Positive cases reported by Public Health are up around 50% compared to the start of June. Yes, testing has also surged with Seattle and King County residents seeking tests at rates of around 2,000 to 3,000 per day. The most recent positive rate — the percentage of those who turn up positive with the virus out of those who have been tested — has been coming in at over 6% this week, a step back to the state of things a month or more ago. In the ZIP codes, covering Capitol Hill and the Central District, the increase has so far been less severe — positive cases are up around 12% in an area of the city where people have been seeking tests at higher than typical rates.

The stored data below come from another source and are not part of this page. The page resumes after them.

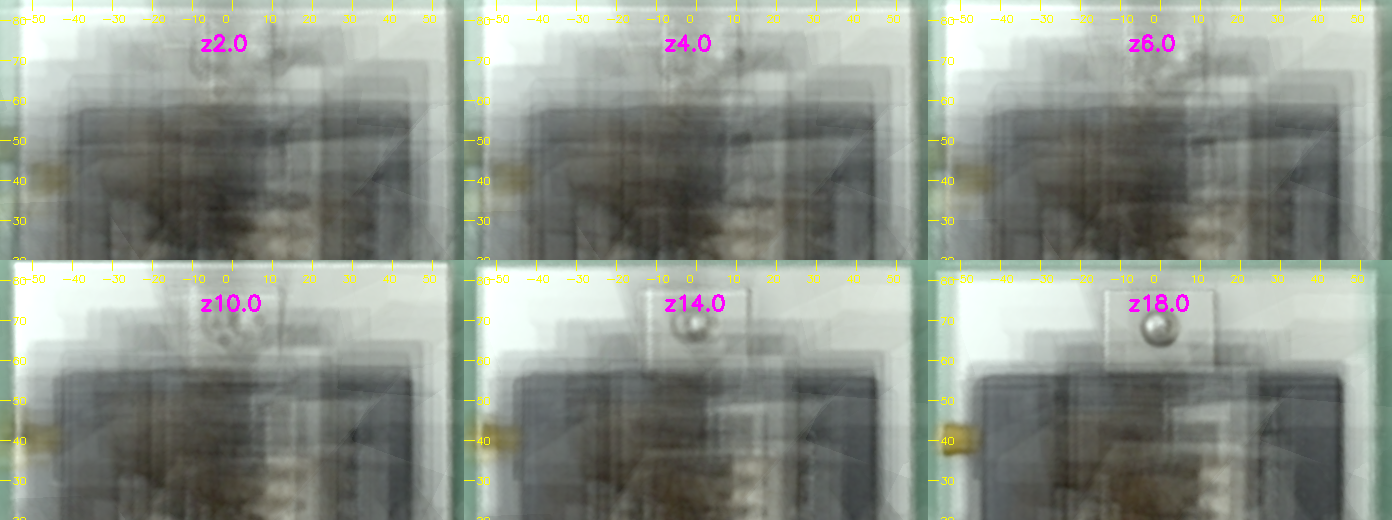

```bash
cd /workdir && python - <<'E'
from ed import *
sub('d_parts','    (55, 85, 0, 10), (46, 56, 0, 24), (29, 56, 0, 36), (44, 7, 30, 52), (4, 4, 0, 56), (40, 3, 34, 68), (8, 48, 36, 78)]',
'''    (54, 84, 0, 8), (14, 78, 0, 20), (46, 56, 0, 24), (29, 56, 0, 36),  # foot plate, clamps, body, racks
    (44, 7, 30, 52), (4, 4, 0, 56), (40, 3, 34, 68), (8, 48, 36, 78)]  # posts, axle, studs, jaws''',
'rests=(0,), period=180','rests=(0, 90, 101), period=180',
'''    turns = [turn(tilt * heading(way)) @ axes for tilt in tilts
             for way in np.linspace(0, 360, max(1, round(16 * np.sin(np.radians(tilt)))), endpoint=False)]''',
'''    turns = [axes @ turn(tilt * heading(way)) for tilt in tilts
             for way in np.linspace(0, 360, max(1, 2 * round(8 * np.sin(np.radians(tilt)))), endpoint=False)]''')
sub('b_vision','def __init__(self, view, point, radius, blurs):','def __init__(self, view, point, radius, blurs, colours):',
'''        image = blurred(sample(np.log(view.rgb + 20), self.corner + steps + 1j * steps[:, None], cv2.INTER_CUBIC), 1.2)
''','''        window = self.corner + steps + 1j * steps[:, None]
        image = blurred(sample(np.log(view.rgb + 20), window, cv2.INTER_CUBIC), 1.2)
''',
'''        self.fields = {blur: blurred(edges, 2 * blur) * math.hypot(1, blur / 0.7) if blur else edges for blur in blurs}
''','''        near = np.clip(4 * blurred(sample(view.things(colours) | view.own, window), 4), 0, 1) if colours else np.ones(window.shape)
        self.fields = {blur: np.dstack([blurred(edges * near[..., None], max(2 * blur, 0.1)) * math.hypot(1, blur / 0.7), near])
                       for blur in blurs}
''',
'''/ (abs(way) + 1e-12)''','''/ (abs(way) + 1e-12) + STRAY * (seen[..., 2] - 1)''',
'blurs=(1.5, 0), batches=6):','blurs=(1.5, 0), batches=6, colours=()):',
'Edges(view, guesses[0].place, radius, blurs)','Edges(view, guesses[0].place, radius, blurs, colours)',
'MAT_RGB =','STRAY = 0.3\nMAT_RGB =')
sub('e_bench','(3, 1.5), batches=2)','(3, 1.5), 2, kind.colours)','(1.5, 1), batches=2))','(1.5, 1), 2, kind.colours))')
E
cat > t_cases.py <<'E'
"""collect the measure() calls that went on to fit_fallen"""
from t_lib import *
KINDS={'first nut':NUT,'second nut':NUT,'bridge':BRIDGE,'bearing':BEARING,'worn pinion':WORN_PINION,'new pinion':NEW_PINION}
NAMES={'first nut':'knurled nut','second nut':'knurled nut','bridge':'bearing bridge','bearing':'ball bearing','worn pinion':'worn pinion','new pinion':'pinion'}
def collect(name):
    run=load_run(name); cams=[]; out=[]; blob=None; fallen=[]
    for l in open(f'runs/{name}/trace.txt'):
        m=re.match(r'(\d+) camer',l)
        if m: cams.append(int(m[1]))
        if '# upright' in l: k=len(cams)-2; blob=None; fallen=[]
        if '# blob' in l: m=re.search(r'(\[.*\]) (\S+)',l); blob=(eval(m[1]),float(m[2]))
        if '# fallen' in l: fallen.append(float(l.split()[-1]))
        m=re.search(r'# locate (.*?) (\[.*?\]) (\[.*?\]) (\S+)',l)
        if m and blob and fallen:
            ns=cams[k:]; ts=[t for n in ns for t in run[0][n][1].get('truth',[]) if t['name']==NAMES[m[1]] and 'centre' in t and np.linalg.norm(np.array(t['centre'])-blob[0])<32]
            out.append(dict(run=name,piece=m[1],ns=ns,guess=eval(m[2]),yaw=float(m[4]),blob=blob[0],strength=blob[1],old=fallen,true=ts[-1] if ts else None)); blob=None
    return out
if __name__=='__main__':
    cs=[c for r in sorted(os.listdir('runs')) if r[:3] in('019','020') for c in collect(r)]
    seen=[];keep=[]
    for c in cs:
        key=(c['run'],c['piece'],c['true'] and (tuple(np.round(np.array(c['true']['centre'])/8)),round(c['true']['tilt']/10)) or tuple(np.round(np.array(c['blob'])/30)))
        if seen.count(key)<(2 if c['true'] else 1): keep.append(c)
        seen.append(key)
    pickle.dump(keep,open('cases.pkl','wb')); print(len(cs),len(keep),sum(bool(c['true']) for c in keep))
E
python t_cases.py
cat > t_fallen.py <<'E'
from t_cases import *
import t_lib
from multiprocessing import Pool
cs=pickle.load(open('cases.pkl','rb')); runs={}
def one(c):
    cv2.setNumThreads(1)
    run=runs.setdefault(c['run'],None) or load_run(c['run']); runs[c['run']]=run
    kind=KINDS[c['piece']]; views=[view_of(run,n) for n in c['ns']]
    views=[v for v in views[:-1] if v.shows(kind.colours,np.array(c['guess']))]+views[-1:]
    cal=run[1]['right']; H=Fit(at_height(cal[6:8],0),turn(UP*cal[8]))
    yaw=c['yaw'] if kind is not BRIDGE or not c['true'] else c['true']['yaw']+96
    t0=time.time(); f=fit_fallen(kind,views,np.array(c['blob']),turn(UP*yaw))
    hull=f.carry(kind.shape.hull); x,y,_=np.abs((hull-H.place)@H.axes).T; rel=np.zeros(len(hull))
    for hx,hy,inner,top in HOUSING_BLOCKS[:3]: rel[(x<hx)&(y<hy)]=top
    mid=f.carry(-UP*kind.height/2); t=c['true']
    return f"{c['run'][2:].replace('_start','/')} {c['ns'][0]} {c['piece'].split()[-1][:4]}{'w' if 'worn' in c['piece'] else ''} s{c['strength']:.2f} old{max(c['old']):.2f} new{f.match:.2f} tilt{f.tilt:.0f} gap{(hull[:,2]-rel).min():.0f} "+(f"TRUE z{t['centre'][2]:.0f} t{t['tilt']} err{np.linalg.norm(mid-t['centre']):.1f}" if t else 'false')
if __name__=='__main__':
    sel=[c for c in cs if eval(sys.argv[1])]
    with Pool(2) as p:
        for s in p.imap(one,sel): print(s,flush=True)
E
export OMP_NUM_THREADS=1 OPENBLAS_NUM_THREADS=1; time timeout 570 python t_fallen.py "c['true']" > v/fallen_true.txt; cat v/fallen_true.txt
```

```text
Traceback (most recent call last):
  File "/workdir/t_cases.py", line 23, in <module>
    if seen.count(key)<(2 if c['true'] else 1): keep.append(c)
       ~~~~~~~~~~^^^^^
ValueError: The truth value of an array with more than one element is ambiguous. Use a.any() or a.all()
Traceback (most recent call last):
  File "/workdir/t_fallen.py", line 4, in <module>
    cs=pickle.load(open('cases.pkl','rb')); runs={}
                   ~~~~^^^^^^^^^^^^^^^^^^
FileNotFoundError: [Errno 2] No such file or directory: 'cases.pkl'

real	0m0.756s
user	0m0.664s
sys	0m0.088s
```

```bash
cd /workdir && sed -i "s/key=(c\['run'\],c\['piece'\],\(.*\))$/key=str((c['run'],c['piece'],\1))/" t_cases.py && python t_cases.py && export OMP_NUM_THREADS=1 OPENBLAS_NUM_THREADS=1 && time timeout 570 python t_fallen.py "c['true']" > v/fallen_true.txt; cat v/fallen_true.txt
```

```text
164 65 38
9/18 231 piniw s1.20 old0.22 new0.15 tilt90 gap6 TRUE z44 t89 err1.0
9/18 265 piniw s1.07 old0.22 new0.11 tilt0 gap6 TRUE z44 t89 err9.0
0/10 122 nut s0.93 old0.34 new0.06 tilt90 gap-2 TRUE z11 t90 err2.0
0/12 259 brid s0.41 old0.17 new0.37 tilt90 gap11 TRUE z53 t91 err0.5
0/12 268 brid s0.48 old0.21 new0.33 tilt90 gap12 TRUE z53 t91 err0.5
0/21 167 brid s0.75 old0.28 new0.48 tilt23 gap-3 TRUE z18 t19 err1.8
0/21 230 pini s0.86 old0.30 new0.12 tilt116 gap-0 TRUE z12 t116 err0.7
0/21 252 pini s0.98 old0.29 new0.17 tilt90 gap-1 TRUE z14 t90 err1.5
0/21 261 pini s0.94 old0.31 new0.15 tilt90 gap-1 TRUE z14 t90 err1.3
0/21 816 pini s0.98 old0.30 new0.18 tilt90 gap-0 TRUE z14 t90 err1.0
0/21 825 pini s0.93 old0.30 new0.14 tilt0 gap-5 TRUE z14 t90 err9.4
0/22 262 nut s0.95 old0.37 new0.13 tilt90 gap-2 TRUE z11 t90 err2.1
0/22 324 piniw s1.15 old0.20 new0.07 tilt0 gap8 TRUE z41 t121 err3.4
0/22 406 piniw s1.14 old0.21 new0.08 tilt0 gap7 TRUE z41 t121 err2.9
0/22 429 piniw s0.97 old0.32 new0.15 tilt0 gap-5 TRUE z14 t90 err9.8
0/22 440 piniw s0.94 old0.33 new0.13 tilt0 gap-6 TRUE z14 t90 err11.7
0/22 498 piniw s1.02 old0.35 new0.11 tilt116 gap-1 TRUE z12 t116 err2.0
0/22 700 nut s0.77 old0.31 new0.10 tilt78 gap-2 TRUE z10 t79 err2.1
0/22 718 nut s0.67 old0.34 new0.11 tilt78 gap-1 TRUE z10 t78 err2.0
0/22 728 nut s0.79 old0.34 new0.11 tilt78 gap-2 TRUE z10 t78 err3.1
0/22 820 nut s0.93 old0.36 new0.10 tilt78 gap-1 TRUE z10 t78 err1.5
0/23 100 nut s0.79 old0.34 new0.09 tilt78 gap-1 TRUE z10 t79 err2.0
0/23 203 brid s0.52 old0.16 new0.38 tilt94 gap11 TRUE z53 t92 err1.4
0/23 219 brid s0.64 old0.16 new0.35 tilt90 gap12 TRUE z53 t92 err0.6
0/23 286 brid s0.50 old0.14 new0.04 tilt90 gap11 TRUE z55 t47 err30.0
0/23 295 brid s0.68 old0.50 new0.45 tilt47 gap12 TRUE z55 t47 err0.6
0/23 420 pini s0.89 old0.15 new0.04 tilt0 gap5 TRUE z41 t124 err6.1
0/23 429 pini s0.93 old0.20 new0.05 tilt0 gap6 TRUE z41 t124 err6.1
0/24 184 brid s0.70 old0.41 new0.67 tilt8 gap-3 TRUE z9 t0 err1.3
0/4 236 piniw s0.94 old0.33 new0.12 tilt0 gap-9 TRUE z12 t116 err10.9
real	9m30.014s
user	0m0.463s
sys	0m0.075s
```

“Recent cases are from all areas of the county, with the largest increase in new cases in young adults and Seattle residents,” the county bulletin on the increase reads. “At this point, no specific venue or risk factor has been identified as a cause of the increase.”

Earlier this month, officials said there appeared to be no spike in infections due to Seattle’s massive crowds and protest activities in June as King County shifted to a second phase of lifting social distancing and business restrictions.

A major factor in King County’s recent increase, officials say from data collected during contact tracing efforts, is people becoming sick and not immediately isolating:

Health officials say the tracers are finding most people are waiting too long to go into isolation, saying only 21% of the people they contacted went into isolation on the day they first developed symptoms. More than half are waiting until they get tested. On average, there’s a 3-day gap between the time symptoms develop and when a person gets tested.

Here is the county’s overview of COVID-19 symptoms:

People with COVID-19 have had a wide range of symptoms reported – ranging from mild symptoms to severe illness. Symptoms may appear 2-14 days after exposure to the virus. People with these symptoms may have COVID-19: fever or chills, cough, shortness of breath or difficulty breathing, fatigue, muscle or body aches, headache, new loss of taste or smell, sore throat, congestion or runny nose, nausea or vomiting, diarrhea. This list is not all possible symptoms. Please consult your medical provider for any other symptoms that are severe or concerning to you.

Face masks continue to be an important factor in staying healthy. “The virus that causes COVID-19 is principally spread by droplets that you exhale when you are normally breathing, as well as when you talking, singing, coughing or sneezing,” the Washington State Department of Health writes in a “science of masks” update. “These droplets can float in the air and infect people who are near you.”

Earlier this month, Seattle announced a new free testing initiative that has added two mobile clinics — one to the north off Aurora and one in SoDo — as well as expanded recommendations for who should seek a test that includes anyone feeling even mild symptoms or who has had even a brief exposure to someone who is sick or tested positive.

Worries about the continued spread of the virus led state officials to order Washington-wide mask mandates that started Friday.